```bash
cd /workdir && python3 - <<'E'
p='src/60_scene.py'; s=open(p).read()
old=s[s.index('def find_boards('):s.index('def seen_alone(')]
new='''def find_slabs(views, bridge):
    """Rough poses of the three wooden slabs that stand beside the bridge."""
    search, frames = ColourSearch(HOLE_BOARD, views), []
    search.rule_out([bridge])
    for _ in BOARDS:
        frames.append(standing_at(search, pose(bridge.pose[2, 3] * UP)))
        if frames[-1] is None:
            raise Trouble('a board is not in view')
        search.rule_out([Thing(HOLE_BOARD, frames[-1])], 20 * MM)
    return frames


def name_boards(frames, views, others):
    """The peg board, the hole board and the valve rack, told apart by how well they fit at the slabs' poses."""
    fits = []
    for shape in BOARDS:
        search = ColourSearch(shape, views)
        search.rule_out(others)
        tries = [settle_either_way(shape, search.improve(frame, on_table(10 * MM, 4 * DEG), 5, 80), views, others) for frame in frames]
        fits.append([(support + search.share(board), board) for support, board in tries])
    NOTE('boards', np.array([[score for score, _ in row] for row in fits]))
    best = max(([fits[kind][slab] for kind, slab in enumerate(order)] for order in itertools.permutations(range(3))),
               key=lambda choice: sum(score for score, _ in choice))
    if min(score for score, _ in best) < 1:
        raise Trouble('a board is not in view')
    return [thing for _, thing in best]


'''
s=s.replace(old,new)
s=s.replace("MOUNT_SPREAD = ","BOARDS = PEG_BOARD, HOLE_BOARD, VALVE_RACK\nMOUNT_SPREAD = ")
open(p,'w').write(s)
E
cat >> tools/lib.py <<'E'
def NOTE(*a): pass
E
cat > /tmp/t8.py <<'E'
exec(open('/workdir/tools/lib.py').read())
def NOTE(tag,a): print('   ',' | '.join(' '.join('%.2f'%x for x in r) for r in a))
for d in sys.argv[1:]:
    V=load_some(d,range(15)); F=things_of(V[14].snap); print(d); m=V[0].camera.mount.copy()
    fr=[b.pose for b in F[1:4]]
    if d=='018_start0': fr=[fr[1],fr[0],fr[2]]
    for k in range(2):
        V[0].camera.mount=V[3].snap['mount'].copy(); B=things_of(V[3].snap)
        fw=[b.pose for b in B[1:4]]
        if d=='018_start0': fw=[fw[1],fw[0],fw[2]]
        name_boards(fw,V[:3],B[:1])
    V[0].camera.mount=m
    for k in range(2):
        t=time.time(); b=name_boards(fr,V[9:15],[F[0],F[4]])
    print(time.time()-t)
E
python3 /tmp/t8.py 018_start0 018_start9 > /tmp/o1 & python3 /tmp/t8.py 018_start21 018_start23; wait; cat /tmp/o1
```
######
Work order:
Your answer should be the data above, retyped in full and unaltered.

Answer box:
```bash
cd /workdir && python3 - <<'E'
p='src/60_scene.py'; s=open(p).read()
old=s[s.index('def find_boards('):s.index('def seen_alone(')]
new='''def find_slabs(views, bridge):
    """Rough poses of the three wooden slabs that stand beside the bridge."""
    search, frames = ColourSearch(HOLE_BOARD, views), []
    search.rule_out([bridge])
    for _ in BOARDS:
        frames.append(standing_at(search, pose(bridge.pose[2, 3] * UP)))
        if frames[-1] is None:
            raise Trouble('a board is not in view')
        search.rule_out([Thing(HOLE_BOARD, frames[-1])], 20 * MM)
    return frames


def name_boards(frames, views, others):
    """The peg board, the hole board and the valve rack, told apart by how well they fit at the slabs' poses."""
    fits = []
    for shape in BOARDS:
        search = ColourSearch(shape, views)
        search.rule_out(others)
        tries = [settle_either_way(shape, search.improve(frame, on_table(10 * MM, 4 * DEG), 5, 80), views, others) for frame in frames]
        fits.append([(support + search.share(board), board) for support, board in tries])
    NOTE('boards', np.array([[score for score, _ in row] for row in fits]))
    best = max(([fits[kind][slab] for kind, slab in enumerate(order)] for order in itertools.permutations(range(3))),
               key=lambda choice: sum(score for score, _ in choice))
    if min(score for score, _ in best) < 1:
        raise Trouble('a board is not in view')
    return [thing for _, thing in best]


'''
s=s.replace(old,new)
s=s.replace("MOUNT_SPREAD = ","BOARDS = PEG_BOARD, HOLE_BOARD, VALVE_RACK\nMOUNT_SPREAD = ")
open(p,'w').write(s)
E
cat >> tools/lib.py <<'E'
def NOTE(*a): pass
E
cat > /tmp/t8.py <<'E'
exec(open('/workdir/tools/lib.py').read())
def NOTE(tag,a): print('   ',' | '.join(' '.join('%.2f'%x for x in r) for r in a))
for d in sys.argv[1:]:
    V=load_some(d,range(15)); F=things_of(V[14].snap); print(d); m=V[0].camera.mount.copy()
    fr=[b.pose for b in F[1:4]]
    if d=='018_start0': fr=[fr[1],fr[0],fr[2]]
    for k in range(2):
        V[0].camera.mount=V[3].snap['mount'].copy(); B=things_of(V[3].snap)
        fw=[b.pose for b in B[1:4]]
        if d=='018_start0': fw=[fw[1],fw[0],fw[2]]
        name_boards(fw,V[:3],B[:1])
    V[0].camera.mount=m
    for k in range(2):
        t=time.time(); b=name_boards(fr,V[9:15],[F[0],F[4]])
    print(time.time()-t)
E
python3 /tmp/t8.py 018_start0 018_start9 > /tmp/o1 & python3 /tmp/t8.py 018_start21 018_start23; wait; cat /tmp/o1
```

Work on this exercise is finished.